| | Niccoló Paganini nació el 27 de Octubre de 1782 en Génova, Italia, y vivió una niñez llena de restricciones, siendo explotado por unos padres ambiciosos de una vida opulenta que, por sus medios, no podían lograr.
Tras conocer el legendario éxito del geniecillo de Salzburgo -Wolfgang Amadeus Mozart- se empeñaron, principalmente su padre, en convertirlo en un niño prodigio. Sin embargo, desde muy chico se le impuso tocar la guitarra árabe, prácticamente, la guitarra acústica de nuestros días que se desarrolló en España. Pero el verdadero prodigio de Niccoló Paganini fue el violín, instrumento que empezó a interpretar al final de su niñez: un profundo estudio de las cuerdas y al arco que le conformó una leyenda negra de un virtuosismo irrepetible hasta nuestros días.
La habilidad de Paganini era extraordinariamente innovadora en su tiempo y, de hecho, se considera un parteaguas en la evolución de la interpretación del violín.
Pero, en realidad, la técnica interpretativa de Paganini es una trascripción de las técnicas aprendidas cuando, de niño, tocaba guitarra con un toque muy personal de brincar rápida y pulcramente entre notas graves a notas de agudísimas tonalidades, técnica conocida como stacatto. |
Niccoló Paganini fué un fenómeno genovés en cuanto empezó a tocar con el violín y su padre lo explotó al máximo, viviendo condiciones semejantes al de un esclavo de la época, castigándole con sus raciones alimentarias y una dosis de golpes que afectarían su salud física el resto de su vida.
Fué la propia madre del pequeño Niccoló quien inició el mito del aúrea diabólica que permitía a Paganini tocar tan vertiginosamente el violín, algo único y jamás escuchado en la historia de instrumento musical alguno.
El mito contado por la madre era que tuvo un sueño poco antes del nacimiento de Niccoló, en donde el virtuoso violinista
Giuseppe Tartini (Italia, 1692-1770) languidecía tocando su violín mientras el Diablo le enseñaba las últimas técnicas del violín -instrumento siempre asociado al demonio en aquellos tiempos- tal y como el mismo Tartini justificaba su virtuosismo en vida, pero con la diferencia de la madre de Paganini decía que el Diablo no era otro sino Niccoló y que por eso llamó así a su hijo en honor al diabólico maestro de Tartini.
Paganini no soportó mucho la explotación de sus padres y huyó de su casa apenas empezando su pubertad, sufriendo miserias, tocando en prostíbulos y jamás logrando quitarse la aúrea diabólica heredada de su madre.
Luego, Paganini se vió involucrado en un homicidio y fué encarcelado mientras se resolvía el caso.

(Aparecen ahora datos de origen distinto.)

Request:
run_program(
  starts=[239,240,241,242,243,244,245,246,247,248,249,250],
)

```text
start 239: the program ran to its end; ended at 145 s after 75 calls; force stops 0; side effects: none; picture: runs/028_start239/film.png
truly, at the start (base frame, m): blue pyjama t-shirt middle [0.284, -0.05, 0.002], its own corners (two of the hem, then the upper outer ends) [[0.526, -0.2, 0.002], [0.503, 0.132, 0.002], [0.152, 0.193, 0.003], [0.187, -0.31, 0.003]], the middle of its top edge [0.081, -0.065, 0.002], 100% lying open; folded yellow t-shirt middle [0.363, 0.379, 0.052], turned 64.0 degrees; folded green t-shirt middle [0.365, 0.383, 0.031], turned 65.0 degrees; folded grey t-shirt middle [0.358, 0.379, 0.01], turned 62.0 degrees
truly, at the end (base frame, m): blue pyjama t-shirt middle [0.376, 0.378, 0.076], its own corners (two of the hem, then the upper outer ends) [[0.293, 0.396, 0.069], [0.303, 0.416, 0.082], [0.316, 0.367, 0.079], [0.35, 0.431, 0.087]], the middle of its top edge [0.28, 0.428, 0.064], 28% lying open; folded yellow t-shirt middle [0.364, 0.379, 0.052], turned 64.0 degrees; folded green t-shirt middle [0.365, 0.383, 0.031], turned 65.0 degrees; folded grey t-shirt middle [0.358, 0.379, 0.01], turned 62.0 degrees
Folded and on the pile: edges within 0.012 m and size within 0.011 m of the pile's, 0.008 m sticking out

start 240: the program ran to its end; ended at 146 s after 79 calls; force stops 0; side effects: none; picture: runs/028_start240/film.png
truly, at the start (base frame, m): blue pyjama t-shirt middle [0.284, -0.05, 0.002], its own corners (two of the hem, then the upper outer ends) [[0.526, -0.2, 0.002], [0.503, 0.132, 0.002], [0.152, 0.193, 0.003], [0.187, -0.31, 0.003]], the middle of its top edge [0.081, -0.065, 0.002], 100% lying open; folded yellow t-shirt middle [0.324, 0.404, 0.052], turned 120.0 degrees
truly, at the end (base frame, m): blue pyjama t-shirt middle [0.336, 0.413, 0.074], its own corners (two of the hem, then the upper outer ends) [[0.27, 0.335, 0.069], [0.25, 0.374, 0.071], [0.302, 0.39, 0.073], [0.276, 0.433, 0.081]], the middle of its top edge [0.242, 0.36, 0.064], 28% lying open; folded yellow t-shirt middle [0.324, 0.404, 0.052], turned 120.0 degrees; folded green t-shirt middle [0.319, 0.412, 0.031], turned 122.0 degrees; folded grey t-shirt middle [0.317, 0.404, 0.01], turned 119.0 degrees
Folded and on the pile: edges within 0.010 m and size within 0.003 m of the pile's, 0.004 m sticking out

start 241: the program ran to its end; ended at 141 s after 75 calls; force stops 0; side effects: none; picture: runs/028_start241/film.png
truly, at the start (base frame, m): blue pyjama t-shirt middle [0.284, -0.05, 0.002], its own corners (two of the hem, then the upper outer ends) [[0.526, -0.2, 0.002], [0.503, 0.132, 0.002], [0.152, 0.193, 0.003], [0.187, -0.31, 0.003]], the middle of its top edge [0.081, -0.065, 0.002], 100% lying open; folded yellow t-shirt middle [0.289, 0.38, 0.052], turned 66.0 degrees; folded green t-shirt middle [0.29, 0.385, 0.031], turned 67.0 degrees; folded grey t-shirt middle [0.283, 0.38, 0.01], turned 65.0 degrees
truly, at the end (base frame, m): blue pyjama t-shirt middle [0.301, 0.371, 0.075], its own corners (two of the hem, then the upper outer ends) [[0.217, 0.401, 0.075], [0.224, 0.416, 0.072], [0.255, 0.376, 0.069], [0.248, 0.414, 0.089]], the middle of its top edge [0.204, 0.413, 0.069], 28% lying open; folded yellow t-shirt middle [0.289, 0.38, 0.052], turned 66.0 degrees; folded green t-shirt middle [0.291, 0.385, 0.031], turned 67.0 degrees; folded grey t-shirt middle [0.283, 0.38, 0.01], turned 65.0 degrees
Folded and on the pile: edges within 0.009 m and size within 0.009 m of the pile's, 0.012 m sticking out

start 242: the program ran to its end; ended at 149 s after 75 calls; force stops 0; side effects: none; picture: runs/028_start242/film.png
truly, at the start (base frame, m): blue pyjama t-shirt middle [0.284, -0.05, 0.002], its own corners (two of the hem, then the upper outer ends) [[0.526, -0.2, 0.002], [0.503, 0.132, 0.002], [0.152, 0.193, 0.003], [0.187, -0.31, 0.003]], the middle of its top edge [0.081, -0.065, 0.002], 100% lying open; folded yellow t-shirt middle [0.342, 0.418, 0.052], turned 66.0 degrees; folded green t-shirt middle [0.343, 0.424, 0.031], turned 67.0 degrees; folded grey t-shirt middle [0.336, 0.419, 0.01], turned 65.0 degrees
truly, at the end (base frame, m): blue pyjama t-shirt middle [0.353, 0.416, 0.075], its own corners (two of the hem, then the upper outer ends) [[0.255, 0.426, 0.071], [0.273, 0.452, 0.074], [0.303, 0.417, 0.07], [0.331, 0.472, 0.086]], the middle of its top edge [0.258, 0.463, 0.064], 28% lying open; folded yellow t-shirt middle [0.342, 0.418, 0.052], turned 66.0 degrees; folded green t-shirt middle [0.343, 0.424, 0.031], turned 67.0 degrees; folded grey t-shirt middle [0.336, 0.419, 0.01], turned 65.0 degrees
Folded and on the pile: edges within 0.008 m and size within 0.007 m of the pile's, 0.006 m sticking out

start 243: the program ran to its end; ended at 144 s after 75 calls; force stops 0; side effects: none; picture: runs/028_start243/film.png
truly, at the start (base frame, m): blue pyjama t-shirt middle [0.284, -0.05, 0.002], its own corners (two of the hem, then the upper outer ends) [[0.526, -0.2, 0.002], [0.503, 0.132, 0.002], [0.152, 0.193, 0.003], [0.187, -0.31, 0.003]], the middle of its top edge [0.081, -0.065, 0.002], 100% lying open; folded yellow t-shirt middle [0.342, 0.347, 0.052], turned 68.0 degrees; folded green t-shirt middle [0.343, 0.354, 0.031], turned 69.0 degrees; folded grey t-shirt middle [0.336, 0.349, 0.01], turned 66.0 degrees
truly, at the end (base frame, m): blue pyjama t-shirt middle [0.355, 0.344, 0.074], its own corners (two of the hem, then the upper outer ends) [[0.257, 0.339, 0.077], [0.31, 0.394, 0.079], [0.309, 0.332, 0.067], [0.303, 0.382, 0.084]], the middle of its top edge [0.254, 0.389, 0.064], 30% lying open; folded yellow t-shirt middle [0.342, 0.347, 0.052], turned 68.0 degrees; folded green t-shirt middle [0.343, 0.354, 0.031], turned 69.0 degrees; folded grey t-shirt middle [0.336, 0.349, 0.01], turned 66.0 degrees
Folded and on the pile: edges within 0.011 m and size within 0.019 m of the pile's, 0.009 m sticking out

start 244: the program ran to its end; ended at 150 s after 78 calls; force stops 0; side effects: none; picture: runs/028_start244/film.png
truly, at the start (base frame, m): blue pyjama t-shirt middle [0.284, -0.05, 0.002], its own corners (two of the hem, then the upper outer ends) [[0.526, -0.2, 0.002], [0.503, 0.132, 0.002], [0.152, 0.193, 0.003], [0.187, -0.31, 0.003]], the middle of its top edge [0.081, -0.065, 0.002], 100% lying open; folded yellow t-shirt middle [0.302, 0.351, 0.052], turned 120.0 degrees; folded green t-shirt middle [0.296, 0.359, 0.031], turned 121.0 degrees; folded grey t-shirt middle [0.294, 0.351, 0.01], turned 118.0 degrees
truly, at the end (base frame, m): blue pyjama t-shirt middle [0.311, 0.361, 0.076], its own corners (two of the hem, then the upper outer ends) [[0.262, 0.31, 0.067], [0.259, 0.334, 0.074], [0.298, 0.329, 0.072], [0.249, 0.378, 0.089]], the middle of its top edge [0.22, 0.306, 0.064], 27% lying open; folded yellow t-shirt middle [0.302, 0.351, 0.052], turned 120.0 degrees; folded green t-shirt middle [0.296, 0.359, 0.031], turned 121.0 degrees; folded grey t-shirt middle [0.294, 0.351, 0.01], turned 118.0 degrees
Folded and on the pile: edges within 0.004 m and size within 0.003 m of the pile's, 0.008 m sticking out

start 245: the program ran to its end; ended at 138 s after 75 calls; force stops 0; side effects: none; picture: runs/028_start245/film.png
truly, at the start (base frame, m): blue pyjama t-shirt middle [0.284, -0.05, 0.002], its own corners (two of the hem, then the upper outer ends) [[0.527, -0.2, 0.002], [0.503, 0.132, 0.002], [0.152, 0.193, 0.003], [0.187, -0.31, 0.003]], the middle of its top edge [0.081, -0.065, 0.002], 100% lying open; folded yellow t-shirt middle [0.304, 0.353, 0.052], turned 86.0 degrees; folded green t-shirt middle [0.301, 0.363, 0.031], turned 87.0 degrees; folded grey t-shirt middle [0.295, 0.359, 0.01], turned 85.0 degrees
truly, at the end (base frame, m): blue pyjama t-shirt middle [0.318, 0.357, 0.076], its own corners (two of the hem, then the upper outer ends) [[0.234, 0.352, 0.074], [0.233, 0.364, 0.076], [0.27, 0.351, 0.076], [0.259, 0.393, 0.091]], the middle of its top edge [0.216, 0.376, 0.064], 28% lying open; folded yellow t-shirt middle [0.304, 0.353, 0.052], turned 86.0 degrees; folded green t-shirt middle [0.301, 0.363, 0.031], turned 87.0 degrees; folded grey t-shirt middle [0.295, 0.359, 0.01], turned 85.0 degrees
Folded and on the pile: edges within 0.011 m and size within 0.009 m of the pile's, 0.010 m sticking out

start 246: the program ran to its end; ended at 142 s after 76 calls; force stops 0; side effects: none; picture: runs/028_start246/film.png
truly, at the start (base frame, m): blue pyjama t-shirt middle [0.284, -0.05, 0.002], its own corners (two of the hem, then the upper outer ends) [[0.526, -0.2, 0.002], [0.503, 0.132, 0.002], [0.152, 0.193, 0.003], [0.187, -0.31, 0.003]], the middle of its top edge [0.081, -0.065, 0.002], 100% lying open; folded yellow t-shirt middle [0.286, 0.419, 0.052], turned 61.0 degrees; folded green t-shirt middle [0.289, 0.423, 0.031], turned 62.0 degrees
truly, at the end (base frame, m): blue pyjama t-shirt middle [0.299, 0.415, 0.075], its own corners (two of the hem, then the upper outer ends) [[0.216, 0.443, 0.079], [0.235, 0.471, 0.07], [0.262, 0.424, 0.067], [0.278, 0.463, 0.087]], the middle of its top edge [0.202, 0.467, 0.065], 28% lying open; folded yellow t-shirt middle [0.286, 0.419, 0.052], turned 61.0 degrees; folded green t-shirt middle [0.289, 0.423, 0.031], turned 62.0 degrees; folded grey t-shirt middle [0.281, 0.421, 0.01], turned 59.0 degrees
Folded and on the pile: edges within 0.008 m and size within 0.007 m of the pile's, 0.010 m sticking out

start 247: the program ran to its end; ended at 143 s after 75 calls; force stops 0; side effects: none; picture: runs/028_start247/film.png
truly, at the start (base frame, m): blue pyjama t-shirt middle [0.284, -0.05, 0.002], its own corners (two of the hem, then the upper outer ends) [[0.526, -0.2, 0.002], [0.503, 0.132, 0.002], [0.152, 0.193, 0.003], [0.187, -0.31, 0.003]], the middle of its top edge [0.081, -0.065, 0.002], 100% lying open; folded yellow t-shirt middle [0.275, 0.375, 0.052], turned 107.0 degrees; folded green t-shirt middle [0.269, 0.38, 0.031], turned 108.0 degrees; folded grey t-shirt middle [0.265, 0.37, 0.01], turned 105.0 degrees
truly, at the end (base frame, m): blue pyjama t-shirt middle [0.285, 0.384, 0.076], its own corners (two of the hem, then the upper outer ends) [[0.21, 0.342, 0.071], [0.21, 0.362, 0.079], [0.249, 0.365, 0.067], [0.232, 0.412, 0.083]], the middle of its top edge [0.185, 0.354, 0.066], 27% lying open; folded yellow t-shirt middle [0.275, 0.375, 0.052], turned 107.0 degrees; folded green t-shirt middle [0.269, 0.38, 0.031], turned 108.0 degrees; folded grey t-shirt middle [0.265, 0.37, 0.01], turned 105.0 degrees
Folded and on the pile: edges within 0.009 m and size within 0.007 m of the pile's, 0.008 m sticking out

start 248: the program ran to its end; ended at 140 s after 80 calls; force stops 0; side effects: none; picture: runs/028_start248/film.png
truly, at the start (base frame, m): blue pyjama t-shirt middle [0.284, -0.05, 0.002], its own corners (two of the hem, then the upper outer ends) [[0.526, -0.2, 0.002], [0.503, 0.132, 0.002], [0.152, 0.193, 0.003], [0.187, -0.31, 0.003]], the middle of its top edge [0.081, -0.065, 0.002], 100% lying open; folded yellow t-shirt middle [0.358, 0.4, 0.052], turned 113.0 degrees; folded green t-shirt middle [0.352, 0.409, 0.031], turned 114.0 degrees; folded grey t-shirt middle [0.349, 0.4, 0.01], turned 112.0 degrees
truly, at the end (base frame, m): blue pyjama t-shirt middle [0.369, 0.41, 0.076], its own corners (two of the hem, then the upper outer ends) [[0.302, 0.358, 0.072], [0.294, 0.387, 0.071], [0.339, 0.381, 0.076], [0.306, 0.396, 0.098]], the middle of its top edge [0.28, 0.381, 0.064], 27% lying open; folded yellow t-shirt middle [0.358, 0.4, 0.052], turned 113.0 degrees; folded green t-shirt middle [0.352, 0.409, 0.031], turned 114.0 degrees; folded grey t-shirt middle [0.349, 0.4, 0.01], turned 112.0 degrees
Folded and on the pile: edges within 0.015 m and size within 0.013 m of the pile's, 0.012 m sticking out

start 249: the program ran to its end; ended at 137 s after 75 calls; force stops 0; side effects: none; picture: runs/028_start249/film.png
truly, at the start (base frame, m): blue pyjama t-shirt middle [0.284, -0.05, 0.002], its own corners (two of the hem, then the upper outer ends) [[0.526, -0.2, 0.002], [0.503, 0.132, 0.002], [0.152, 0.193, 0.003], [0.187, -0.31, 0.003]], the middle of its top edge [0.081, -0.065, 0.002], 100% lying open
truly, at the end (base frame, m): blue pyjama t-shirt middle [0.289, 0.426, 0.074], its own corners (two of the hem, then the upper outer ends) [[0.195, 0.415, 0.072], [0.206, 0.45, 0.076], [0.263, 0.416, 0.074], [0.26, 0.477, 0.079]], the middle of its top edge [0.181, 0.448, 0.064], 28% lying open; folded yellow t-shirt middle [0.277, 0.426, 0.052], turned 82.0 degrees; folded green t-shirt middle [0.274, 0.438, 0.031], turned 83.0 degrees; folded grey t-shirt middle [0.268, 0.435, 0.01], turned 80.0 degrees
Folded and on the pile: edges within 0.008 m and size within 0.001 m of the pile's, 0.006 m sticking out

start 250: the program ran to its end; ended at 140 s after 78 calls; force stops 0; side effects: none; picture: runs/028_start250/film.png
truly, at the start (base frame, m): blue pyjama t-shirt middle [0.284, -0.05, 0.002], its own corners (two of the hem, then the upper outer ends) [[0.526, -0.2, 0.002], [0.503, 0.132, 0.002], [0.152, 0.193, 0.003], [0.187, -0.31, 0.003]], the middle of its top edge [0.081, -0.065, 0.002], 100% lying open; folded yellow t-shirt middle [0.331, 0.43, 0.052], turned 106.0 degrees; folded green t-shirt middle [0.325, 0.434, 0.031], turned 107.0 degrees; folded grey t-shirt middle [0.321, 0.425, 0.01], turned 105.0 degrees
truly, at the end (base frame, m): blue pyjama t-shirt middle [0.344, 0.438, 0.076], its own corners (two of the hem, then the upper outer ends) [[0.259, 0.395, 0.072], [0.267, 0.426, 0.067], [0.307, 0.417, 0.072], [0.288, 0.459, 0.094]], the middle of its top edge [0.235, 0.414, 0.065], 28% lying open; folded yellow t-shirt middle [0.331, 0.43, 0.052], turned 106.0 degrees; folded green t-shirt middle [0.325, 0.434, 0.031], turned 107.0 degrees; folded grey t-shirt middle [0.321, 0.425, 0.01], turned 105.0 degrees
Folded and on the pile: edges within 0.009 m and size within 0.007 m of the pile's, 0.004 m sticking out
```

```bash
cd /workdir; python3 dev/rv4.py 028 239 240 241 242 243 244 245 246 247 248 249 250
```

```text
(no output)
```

En las oscuras mazmorras italianas, con su violín desgastado y con las cuerdas rotas, excepto la cuerda de la nota de Sol, Niccoló inventó nuevas técnicas de interpretación; años después, de hecho, daría conciertos en los que rompía todas las cuerdas de su violín hasta quedarse con la de la nota de Sol, terminando sus interpretación virtuosa con el
Aria de la Suite Orquestal No.2 de
Johann Sebastian Bach, haciéndola tan famosa que actualmente se le conoce como
Aria en Sol.
Nuevamente, se le asoció un mito oscuro sobre la enseñanza de Satanás en sus mazmorras y que el propio Paganini mató a un infeliz en una iniciación de magia negra para aprender a tocar el violín y ser famoso.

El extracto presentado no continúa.